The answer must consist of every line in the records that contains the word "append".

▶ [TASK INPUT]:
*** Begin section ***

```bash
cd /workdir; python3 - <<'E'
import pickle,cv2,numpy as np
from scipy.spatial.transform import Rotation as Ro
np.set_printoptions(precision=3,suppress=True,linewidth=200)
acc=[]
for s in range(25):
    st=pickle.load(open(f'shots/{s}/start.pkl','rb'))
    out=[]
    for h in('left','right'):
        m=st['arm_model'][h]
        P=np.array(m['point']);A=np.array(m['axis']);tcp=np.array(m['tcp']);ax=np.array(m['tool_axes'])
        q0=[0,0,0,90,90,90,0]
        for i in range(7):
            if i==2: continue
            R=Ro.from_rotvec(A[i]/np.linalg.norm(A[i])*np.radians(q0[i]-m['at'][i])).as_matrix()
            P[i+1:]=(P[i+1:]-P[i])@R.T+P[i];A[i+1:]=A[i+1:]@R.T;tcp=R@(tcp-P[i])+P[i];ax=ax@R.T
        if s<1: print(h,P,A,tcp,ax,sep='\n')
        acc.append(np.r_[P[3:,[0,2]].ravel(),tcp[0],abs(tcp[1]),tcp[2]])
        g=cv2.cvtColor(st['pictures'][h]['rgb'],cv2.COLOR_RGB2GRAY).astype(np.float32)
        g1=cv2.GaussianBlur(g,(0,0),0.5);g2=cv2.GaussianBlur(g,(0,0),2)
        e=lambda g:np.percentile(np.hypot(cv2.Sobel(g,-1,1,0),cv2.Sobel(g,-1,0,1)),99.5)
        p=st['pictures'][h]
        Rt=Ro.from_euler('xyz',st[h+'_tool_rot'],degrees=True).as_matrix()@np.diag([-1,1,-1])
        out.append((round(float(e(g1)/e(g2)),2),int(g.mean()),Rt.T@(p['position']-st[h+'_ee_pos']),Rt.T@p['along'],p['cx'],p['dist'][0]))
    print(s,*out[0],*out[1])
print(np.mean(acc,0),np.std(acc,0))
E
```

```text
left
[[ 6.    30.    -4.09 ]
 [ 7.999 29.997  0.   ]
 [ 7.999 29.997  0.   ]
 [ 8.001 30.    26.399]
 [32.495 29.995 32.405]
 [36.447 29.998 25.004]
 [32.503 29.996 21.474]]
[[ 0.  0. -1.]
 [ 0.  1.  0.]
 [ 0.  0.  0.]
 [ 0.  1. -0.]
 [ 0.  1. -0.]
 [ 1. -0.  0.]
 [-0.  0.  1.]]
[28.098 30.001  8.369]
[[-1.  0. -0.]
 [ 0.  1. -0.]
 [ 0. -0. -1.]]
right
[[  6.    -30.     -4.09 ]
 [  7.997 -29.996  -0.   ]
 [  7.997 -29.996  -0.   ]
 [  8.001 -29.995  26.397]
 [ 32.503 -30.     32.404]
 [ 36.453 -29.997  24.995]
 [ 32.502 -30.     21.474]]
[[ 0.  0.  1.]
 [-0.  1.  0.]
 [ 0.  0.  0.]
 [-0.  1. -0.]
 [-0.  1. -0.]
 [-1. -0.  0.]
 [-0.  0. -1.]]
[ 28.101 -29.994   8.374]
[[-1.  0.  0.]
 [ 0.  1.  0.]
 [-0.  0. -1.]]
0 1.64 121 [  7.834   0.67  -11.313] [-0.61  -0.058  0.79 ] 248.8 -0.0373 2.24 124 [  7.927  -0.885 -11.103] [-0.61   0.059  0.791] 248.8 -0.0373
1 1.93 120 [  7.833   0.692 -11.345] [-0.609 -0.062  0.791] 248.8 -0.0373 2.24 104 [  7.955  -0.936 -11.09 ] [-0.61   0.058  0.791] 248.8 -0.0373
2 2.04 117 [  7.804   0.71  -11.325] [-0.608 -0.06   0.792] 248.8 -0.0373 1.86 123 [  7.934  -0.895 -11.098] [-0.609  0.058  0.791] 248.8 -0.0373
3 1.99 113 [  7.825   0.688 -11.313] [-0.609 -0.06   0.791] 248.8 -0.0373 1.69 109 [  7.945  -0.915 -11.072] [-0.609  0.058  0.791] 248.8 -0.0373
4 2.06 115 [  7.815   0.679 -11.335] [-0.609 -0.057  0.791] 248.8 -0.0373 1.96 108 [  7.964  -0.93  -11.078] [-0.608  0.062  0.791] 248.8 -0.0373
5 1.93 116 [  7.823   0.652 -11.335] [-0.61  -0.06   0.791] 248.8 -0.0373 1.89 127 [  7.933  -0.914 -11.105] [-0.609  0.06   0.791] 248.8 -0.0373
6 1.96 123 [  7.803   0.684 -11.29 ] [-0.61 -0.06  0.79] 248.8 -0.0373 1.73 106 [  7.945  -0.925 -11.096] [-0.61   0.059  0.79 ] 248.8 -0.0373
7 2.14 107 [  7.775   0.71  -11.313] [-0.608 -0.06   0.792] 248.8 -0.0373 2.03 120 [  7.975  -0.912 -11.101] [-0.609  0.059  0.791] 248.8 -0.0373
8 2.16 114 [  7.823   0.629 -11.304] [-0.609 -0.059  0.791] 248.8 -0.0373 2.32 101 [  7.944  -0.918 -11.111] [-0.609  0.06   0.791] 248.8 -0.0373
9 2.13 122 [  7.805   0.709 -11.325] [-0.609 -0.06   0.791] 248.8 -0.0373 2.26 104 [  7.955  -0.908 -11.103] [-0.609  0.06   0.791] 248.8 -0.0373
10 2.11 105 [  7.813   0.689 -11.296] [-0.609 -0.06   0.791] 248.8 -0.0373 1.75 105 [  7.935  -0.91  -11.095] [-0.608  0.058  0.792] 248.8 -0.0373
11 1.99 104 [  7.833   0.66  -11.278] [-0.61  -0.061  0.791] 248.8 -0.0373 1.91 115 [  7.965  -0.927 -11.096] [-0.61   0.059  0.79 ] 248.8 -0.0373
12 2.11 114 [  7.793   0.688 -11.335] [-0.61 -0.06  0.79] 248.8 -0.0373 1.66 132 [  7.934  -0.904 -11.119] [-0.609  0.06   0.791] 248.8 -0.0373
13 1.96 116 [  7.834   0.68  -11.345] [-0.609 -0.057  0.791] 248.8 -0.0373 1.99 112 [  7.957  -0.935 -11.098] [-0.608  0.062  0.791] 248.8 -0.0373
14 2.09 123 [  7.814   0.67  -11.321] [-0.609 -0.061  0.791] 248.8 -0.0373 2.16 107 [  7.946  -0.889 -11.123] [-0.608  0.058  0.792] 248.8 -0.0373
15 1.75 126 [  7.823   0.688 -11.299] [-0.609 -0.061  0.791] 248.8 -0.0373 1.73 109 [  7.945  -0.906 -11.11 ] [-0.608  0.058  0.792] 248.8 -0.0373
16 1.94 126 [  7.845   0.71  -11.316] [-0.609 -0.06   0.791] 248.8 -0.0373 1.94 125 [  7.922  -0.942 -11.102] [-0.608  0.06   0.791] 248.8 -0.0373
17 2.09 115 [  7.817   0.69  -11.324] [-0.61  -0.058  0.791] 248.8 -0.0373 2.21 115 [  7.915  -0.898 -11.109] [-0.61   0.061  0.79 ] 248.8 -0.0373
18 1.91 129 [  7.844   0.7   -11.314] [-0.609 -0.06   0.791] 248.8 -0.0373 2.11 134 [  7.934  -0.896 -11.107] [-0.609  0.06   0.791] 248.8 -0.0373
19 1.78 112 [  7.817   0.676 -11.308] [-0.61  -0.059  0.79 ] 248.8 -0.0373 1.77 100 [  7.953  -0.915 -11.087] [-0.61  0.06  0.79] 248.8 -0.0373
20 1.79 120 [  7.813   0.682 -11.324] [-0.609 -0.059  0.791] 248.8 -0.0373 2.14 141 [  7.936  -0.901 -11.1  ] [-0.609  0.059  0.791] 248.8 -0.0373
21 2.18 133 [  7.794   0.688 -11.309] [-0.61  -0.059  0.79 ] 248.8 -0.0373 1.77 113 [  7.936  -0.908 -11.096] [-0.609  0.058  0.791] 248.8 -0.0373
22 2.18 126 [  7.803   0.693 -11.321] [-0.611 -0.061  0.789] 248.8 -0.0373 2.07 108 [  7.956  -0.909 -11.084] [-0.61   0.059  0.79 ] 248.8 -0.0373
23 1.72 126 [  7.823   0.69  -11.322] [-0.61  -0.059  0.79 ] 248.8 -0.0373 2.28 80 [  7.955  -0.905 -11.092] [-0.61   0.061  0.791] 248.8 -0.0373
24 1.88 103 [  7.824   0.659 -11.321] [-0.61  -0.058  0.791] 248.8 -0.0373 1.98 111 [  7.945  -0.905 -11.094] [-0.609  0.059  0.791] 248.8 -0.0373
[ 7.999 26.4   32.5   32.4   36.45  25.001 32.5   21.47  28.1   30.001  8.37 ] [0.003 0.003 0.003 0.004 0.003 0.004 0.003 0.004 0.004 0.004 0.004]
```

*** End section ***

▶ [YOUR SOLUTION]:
        acc.append(np.r_[P[3:,[0,2]].ravel(),tcp[0],abs(tcp[1]),tcp[2]])
        out.append((round(float(e(g1)/e(g2)),2),int(g.mean()),Rt.T@(p['position']-st[h+'_ee_pos']),Rt.T@p['along'],p['cx'],p['dist'][0]))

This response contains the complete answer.